New air routes could protect small planes

Dangers of jet turbulence behind FAA's new proposal

Posted: Monday, December 10, 2001

ANCHORAGE - The Federal Aviation Administration is proposing more than a dozen new air routes over Anchorage to safeguard small planes from potentially deadly jet turbulence.

The redesign of Anchorage's airspace is the most sweeping in more than 20 years. Officials want to add 13 routes and reconfigure seven routes over the Anchorage Bowl as early as next summer.

The proposed rules are aimed at pilots who fly small planes, including military pilots. Other changes for larger military aircraft and commercial airliners are in the works.

Anchorage's crowded airspace includes competition from the fifth-largest cargo airport in the world and float planes coming into Lake Hood, the world's busiest seaplane base.

One potentially deadly spot for wake turbulence is the north shoreline of Cook Inlet, said Curt Faulk, the FAA's air traffic support manager at Ted Stevens Anchorage International Airport.

Air traffic controllers have witnessed numerous close calls between small planes and jets using the international airport and Elmendorf Air Force Base, Faulk said.

"If you knew what we knew, you would not fly in this area," he told The Anchorage Daily News

To avoid that kind of close contact, the new routes lay out specific flight lines across the Anchorage Bowl. In the past, pilots could proceed in a general direction, as long as they stayed between two points, such as the mountains and the Seward Highway.

Lt. Col. Mike Loughlin said he's had two close calls with small planes as his F-15 passed over Point MacKenzie, a high-traffic area across the mouth of Knik Arm from Elmendorf Air Force Base. Loughlin avoided disaster, he said, but only with last-minute evasive maneuvers.

Some Anchorage-area aviators bristled at the proposals, saying the new routes put too much of the burden on small planes and not enough on other aircraft.

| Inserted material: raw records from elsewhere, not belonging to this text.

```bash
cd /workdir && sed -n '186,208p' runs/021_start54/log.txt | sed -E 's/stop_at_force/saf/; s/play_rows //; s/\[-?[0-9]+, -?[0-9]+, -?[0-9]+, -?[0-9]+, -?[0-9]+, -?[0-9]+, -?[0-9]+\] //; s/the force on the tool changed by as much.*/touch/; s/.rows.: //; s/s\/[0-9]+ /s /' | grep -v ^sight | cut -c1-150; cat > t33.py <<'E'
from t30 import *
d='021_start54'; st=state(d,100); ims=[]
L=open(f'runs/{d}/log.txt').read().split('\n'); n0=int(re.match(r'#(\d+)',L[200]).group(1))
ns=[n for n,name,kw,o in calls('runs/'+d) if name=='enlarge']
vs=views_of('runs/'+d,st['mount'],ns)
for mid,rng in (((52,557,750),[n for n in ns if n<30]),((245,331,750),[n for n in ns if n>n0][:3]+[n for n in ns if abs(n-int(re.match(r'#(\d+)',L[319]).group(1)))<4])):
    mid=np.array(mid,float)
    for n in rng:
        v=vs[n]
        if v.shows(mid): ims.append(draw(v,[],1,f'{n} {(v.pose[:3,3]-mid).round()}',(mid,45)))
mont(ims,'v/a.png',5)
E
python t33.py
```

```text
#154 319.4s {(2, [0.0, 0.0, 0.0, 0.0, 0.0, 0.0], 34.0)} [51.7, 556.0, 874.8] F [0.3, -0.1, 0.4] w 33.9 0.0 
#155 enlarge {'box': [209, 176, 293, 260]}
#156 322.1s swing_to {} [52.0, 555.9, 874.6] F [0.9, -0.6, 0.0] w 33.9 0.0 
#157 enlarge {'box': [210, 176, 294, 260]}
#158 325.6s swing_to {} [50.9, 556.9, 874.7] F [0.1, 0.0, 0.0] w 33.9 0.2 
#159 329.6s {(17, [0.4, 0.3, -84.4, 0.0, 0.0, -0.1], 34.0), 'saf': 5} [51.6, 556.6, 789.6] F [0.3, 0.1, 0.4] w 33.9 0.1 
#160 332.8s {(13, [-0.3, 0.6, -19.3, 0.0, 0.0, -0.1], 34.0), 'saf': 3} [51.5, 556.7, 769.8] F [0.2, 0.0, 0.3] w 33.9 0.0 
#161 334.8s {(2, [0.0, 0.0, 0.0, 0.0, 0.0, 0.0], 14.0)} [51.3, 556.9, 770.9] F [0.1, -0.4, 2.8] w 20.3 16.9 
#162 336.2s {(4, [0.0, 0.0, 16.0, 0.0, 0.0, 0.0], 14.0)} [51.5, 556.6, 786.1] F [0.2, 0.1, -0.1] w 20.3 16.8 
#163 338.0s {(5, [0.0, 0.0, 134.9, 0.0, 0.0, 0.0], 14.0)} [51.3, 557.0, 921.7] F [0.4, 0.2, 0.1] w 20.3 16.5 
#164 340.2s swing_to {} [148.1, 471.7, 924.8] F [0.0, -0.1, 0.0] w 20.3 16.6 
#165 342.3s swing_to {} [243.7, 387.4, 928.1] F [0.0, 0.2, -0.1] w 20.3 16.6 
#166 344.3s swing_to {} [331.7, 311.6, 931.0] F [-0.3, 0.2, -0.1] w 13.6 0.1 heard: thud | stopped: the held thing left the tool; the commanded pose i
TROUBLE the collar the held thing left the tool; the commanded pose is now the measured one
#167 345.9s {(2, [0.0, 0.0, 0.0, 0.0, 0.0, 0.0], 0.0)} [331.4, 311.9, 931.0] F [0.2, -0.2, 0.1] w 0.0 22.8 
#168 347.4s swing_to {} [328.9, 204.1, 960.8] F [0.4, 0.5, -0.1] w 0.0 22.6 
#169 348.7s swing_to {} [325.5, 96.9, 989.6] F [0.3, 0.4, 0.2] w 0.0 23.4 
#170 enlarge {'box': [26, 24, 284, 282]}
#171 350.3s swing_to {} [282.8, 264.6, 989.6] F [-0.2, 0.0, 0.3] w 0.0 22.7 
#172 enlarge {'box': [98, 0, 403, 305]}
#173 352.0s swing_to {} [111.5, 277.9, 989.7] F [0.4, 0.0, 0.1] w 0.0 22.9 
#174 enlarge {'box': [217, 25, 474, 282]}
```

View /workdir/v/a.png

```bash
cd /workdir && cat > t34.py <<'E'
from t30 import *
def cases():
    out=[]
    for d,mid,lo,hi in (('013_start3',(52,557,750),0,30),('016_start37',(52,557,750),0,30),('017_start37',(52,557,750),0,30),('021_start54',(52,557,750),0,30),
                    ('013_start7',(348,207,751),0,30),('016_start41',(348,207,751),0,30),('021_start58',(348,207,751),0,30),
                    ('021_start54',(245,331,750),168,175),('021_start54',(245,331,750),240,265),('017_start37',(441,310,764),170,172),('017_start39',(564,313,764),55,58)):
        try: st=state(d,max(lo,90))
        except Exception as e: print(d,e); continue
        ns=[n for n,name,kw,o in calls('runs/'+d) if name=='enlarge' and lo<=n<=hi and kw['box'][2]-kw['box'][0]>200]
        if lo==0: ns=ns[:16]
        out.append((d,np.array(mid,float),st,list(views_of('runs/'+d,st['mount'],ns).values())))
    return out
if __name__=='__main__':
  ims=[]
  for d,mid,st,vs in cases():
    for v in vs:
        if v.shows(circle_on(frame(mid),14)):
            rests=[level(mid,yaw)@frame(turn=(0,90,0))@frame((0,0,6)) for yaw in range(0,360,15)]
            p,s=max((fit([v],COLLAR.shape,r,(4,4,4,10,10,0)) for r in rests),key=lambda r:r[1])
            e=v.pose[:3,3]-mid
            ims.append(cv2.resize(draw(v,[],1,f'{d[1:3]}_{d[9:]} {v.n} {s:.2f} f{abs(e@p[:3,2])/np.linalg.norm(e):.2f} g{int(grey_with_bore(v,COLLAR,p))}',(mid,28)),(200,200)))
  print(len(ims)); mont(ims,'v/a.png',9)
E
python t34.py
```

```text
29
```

Scott Christy, an Anchorage recreational pilot, said he isn't sure that avoiding big planes is worth the risk of engine failure in new routes that take pilots over the icy waters of Cook Inlet or the Dimond Center, a crowded shopping area.

The rules could go into effect as early as April, but only if they're supported by pilots, Faulk said. Otherwise, the FAA will delay implementation until fall.